Studio Electrophonique, Happier Things (Violette Records)

Il y a le rose des lettres qui sent bon le parfum du bubblegum. Il y a l’élégance de la typographie qui évoque quelques autres disques que l’on chérit depuis longtemps – des disques de Factory, oui, mais de Tamla Motown aussi. Il y a des notes de pochette au verso – et depuis les premiers disques de The Style Council, on sait qu’au même titre qu’une chanson, une mélodie ou quelques mots glissés dans un refrain, elles peuvent changer une vie (ou au moins quelques années d’une vie et entre nous, ce n’est déjà pas si mal). Il y a les titres de chansons qui semblent en annoncer la couleur (et parfois la douleur), mais on ne l’apprendra qu’un peu plus tard, ce sont souvent des chausse-trappes. Il y a toujours ces titres de chansons qui, croit-on, font des clins d’œil appuyés à un univers qu’on croyait être le seul à partager – parce que dès avoir lu All-Time Biggest Fans, sont venus à l’esprit ces quelques mots-là : I’m your biggest fan cos’ you don’t give a damn”… Il y a, de part et d’autre de la Manche, ces ainés qui ont baissé la garde dès les premières notes, deux types pas nés de la dernière pluie et auxquels (après tout) on a le droit de reprocher beaucoup mais sans doute pas la presque perfection de leurs gouts musicaux et de leurs coups de cœur – Étienne Daho et Richard Hawley. On a connu pire comme thuriféraires. Et il y a James Leesley.

Pour celles et ceux qui ont raté l’épisode précédent, James Leesley est Studio Electrophonique. Un gars de Sheffield (et ça, on dira ce qu’on voudra, c’est plutôt bon signe), aujourd’hui tout juste trentenaire mais qui en parait dix de moins ; un gars à la gueule d’ange et au regard qui trouble ; un gars qui écrit des chansons avec quelques bouts de ficelle et beaucoup de talent, de ces chansons de peu (une voix troublée et troublante, une guitare électrisante, un orgue bouleversant et puis, deux ou trois autres petites choses par ci par là), qui disent absolument tout de ces (ses ?) amours déchues, tordues, fichues. Presque trois ans après la première rencontre – à une époque où tout semblait plus doux (pêle-mêle, le bleu du ciel, le blanc des cumulus, le jaune du soleil) et où on nourrissait une certaine obsession pour les chansons avec un prénom féminin dans leur titre –, ce sont les retrouvailles avec un ami qui chante comme (plus) personne le romantisme à fleur de peau, la mélancolie en bandoulière. Qui interprète des saynètes dont on connait tous la langue, dont on connait (presque) tous l’issue, malgré toutes les questions qu’on ne cesse de se poser – alors que les réponses sont d’une évidence absolue bien sûr.
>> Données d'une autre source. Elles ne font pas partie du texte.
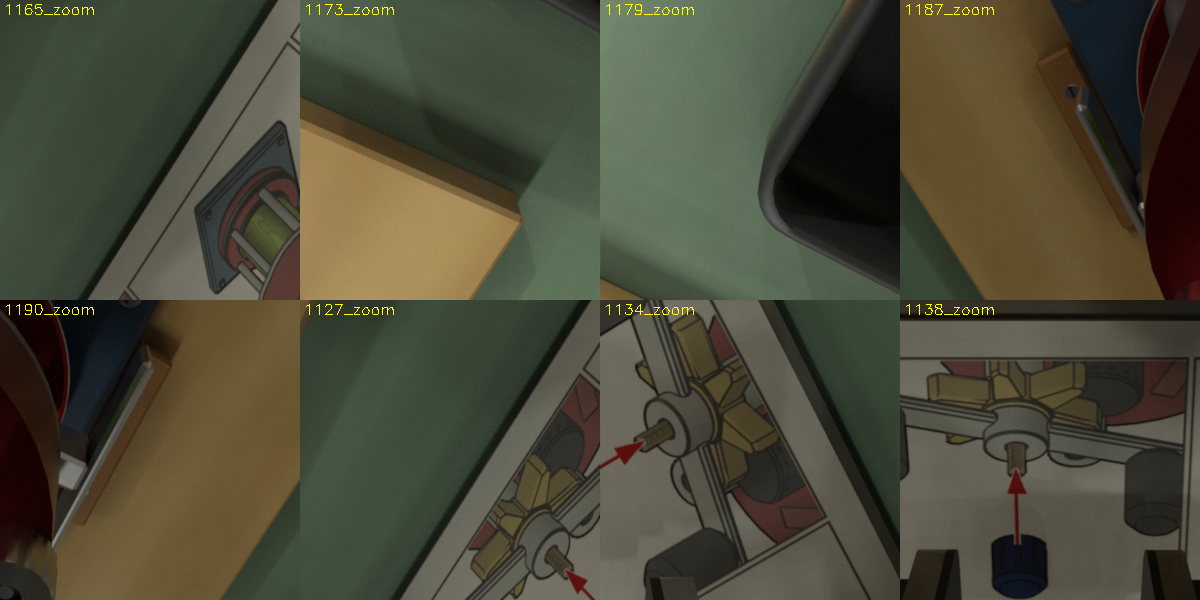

En cinq nouvelles chansons parfaites dans leur nudité – comme leurs six ainées du déjà légendaire ELP Buxton Palace Hotel –, James Leesley brosse la fragilité d’un quotidien sans fard, que la beauté des mélodies et la douceur des mots suffisent à rendre un peu plus supportable, sans pour autant masquer les doutes, les inquiétudes, les tâtonnements . “So I get back in bed and try and think of happier things”, chantonne-t-il ainsi sur Happier Things. Et vous savez quoi ? Avec son disque en boucle en guise de bande originale, c’est peut-être la plus belle chose à faire par ces temps qui courent à leur perte.


Happier Things par Studio Electrophonique est sorti chez Violette Records.